Standing Together: Heal America Tour to Host Community Discussion on Race, Reform in Minneapolis

July 28, 2020 by Reece Nations

MINNEAPOLIS – A panel of community leaders will lead a discussion on systemic injustices in Minneapolis, Minn., on Wednesday as a part of the “Heal America Tour”, a series of events designed to spark productive dialogues on inequality in America.

The event, hosted by Bishop Omar Jahwar in partnership with Stand Together, will take place just a few miles from the location where George Floyd was killed while in Minneapolis police custody. 

Jahwar is CEO and founder of Urban Specialists, an organization dedicated to curbing the spread of gang-related violence and youth rehabilitation. The tour, organized by Stand Together, is operating in conjunction with Urban Specialists to convene with national and local leaders in an effort to share tangible solutions to difficult issues faced across the country.

Although the group has experienced a recent surge in support from community activists, Stand Together has addressed the rifts between community and law enforcement for years with Urban Specialists. Notably, after a July 2016 shooting that killed five Dallas police officers and injured nine others, the organizations began actively promoting safety and non-violent resolutions at 18 different Dallas Public School District campuses. 

Stand Together and Urban Specialists jointly aim to reinvigorate the trust between members of the community and law enforcement through these events.

“It has always been our mission to go where the pain is,” Jahwar said. “Because that’s where (injustice) isn’t theoretical, it’s truth. And so that’s why you got to go to where the people are in the most pain.” 

Hosting the event with citizens still dealing with the fallout from Floyd’s murder was a significant point of emphasis, he said. This stop on the nationwide “Heal America Tour”, which will be held at Shiloh Temple International Ministries in Minneapolis, is free for the public to attend.

One objective of the series is to foster an understanding of the culture in these communities to see which areas are in need of the most attention, Jahwar said. Everything from the standpoint of community outreach and local development starts with empathy for the people in those areas, which is achieved mainly through one-on-one interactions.

“We don’t want to be the guys who fly in and say ‘This is what we believe,’” he said. “We want to be the guys who start from the bottom up and say ‘There is scalability in your progress if we agree that progress can happen.’”

Evan Feinberg, senior vice president of Stand Together, echoed the sentiment that the tour is based upon non-radical ideas that lead to tangible solutions. As a result, the groups’ advocacy has centered around broad police and criminal justice reform.

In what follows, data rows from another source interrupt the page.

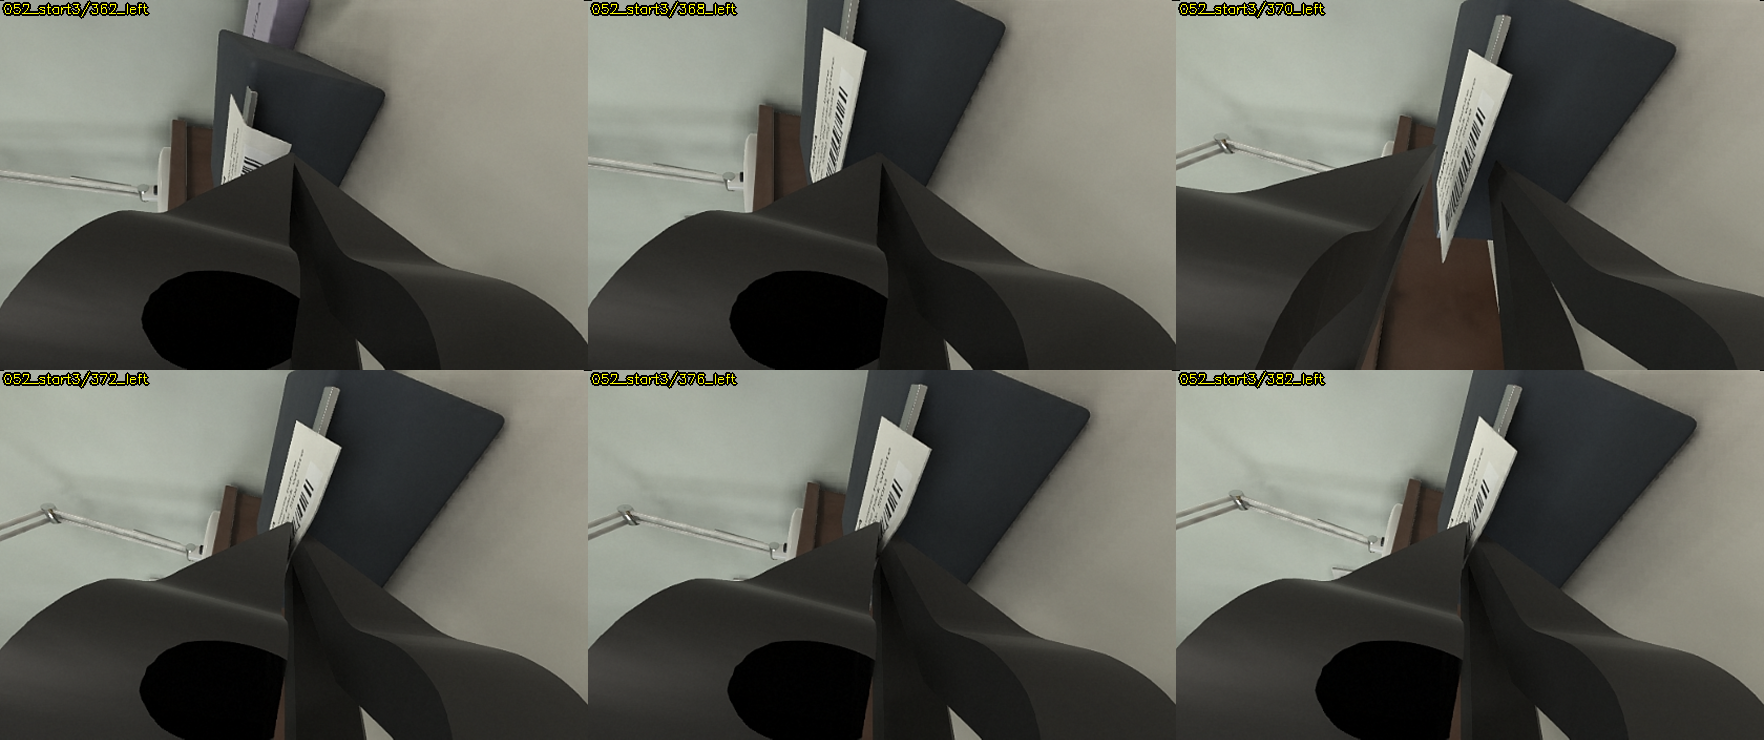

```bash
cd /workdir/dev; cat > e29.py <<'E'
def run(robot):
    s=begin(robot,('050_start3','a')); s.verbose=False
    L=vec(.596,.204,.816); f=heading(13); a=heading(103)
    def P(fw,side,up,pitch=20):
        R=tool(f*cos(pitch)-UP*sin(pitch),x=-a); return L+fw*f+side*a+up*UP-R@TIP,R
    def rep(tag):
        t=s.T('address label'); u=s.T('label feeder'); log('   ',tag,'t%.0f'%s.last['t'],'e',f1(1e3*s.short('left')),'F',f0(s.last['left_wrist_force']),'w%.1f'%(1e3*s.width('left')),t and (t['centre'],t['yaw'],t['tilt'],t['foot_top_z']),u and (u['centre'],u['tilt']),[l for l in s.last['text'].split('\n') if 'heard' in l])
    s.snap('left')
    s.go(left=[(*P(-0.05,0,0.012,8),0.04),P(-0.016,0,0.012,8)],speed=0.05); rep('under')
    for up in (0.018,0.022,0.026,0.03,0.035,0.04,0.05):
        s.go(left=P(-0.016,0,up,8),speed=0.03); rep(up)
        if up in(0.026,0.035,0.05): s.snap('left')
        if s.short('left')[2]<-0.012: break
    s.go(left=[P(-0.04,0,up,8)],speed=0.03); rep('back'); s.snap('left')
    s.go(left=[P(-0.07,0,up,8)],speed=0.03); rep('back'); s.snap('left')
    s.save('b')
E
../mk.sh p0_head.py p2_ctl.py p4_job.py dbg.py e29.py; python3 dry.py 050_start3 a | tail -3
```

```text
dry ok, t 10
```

Transforming the culture surrounding the law enforcement community to encourage transparency and accountability was a key point Feinberg touched on. Policy amendments within police forces regarding training tactics and union contracts that protect bad actors in cases of misconduct are imperative, he said.

“The way that we heal as a country is first acknowledging that these injustices exist and that we all come together and commit ourselves to the cause of removing whatever barriers are preventing us from realizing our potential,” Feinberg said. “And the beautiful thing about America has been that we were founded on these great principles and that we’ve had the ability to self-correct and apply those principles to drive progress. And so, the goal now is to figure out what solutions will actually drive that progress.”

Further, Feinberg said issues like civil asset forfeiture, qualified immunity and quotas that overemphasize ticketing and arrest numbers are targets of necessary police reform. Measures that eliminate law enforcement’s “unnecessary criminalization” of societal problems is also underscored throughout the tour.

Police should be focused on preventing and solving serious crime, he said. Problems like homelessness, mental illness and substance abuse should be left to specially trained community social workers instead. 

“For us, that’s a robust policy agenda,” Feinberg said. “At the federal level, the state level, and then, of course, at the local community and precinct level, we think it gives a framework for thinking about what productive reform looks like.”